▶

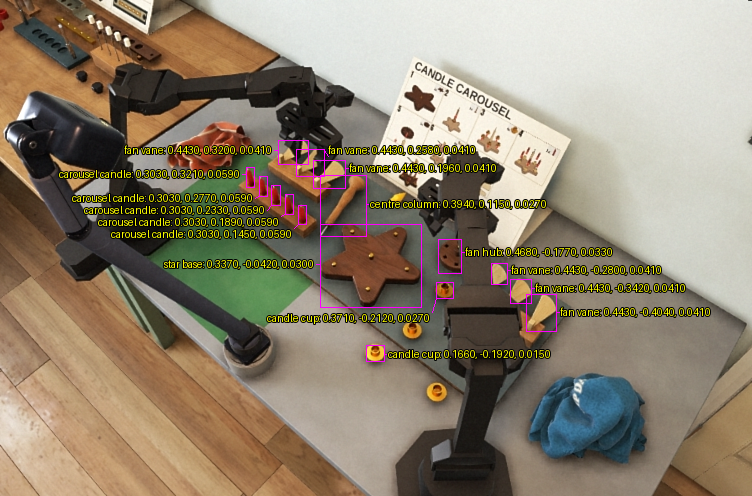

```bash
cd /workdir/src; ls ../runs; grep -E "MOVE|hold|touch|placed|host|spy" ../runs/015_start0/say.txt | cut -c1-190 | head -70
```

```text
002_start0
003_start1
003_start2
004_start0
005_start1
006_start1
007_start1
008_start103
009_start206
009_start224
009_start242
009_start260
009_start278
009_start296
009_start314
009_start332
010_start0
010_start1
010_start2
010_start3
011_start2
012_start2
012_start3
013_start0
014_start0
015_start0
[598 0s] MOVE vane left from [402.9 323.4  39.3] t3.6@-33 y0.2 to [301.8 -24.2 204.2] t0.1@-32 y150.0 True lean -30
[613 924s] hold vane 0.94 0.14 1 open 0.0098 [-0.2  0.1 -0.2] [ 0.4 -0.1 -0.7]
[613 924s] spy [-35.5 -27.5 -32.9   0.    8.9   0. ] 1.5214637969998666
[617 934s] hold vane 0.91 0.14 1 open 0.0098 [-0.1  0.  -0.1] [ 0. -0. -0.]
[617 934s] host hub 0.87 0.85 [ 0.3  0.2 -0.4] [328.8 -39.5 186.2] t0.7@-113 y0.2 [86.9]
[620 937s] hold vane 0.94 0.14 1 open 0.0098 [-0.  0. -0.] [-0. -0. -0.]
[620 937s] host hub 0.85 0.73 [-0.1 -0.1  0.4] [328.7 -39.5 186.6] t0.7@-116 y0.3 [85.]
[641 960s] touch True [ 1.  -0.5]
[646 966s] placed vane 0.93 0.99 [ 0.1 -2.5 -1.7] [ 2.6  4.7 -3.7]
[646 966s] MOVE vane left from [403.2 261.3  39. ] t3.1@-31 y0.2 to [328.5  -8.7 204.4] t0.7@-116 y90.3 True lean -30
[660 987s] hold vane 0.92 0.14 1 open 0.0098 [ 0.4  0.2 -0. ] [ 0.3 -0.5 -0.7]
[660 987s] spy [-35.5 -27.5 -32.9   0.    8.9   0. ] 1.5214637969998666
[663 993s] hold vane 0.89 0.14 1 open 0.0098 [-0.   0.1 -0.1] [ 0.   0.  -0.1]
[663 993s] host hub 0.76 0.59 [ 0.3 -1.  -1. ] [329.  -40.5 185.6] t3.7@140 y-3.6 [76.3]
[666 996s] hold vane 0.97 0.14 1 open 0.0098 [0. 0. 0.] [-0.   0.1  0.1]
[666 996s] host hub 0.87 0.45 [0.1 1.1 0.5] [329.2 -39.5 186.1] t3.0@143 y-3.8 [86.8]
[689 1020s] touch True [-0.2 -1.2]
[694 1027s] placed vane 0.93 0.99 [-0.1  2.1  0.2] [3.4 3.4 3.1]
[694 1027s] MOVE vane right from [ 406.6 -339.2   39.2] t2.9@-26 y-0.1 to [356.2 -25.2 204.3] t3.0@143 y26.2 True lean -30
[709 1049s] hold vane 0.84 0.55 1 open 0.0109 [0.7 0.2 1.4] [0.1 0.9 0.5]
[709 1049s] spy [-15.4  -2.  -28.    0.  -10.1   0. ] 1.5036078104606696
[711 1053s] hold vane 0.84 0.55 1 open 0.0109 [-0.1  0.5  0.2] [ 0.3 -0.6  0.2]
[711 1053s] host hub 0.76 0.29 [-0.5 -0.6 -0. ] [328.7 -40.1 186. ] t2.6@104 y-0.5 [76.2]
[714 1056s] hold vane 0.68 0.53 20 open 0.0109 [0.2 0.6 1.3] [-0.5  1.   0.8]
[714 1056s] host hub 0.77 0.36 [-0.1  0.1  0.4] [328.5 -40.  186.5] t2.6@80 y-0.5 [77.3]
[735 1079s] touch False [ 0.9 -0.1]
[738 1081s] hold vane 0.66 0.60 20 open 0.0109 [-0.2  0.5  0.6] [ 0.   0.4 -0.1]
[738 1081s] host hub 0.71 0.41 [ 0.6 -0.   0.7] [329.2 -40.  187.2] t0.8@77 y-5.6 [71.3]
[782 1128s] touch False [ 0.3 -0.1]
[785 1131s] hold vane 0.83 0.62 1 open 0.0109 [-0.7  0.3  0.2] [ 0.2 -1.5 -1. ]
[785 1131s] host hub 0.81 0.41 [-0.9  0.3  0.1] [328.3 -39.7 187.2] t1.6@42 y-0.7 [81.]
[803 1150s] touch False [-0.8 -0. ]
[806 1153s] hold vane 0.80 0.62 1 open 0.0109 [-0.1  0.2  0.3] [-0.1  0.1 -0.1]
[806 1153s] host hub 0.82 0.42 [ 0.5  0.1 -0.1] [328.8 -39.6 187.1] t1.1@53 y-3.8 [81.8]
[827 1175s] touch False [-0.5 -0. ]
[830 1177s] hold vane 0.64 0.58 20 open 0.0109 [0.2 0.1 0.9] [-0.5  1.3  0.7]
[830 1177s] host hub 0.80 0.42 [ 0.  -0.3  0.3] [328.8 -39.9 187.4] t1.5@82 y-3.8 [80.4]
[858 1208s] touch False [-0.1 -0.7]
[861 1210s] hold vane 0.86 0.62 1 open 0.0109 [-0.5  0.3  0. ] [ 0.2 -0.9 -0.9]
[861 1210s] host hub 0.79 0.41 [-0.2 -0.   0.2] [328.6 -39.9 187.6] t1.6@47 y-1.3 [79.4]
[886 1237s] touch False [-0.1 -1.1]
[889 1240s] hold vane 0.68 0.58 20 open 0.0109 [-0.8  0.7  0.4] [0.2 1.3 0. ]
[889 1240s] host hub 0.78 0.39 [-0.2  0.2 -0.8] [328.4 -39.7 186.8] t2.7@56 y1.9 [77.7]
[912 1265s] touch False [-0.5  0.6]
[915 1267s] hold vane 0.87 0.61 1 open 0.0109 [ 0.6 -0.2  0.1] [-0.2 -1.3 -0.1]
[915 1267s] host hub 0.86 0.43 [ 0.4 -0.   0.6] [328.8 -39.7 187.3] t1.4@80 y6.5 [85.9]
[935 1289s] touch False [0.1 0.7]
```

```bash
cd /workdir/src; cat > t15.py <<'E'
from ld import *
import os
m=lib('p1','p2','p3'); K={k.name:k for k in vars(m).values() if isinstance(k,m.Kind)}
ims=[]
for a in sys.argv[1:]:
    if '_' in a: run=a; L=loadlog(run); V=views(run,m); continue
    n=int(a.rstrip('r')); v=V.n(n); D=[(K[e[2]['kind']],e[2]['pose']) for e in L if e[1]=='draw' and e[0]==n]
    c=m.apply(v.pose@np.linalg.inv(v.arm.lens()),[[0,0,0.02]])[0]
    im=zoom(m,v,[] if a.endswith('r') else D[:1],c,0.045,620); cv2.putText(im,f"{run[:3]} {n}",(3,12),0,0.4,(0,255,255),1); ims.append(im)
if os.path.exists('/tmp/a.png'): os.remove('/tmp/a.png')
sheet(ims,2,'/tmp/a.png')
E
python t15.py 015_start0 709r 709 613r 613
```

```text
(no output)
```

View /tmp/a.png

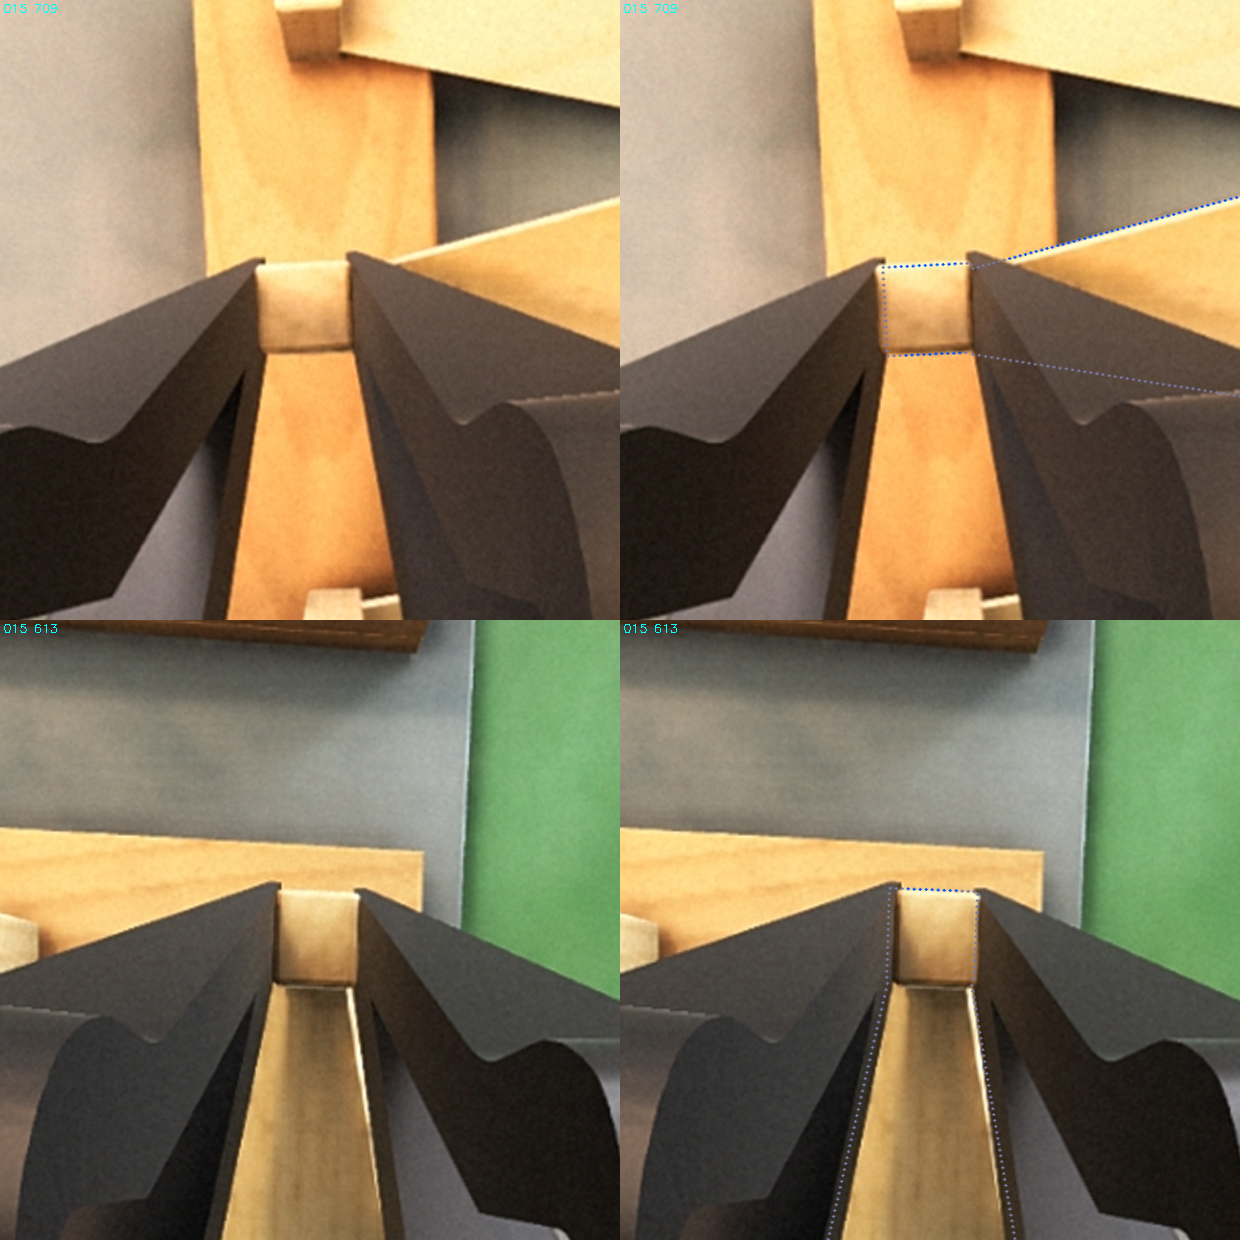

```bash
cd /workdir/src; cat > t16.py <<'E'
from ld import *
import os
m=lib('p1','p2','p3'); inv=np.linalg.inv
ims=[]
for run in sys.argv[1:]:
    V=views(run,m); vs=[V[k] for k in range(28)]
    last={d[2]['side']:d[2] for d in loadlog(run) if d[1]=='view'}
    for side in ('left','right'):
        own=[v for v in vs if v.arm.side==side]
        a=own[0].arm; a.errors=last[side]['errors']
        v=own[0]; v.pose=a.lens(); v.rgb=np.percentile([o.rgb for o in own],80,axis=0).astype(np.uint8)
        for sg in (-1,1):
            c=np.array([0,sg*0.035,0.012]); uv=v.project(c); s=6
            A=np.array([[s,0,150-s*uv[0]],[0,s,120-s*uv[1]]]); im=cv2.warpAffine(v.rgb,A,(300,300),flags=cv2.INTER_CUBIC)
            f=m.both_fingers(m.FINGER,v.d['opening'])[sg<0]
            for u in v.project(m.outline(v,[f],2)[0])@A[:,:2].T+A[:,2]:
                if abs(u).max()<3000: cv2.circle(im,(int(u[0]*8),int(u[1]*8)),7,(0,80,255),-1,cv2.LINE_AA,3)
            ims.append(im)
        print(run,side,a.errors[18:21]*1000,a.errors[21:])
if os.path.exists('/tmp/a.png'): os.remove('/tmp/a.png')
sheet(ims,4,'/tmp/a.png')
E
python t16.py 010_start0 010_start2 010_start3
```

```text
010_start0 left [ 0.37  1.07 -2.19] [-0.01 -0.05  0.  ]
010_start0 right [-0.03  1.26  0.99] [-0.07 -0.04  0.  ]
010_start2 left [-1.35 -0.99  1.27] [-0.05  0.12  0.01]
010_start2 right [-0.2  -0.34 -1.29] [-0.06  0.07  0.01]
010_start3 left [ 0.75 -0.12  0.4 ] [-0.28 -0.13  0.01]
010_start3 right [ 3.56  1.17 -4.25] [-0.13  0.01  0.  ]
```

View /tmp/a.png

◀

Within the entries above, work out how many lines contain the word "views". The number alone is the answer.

2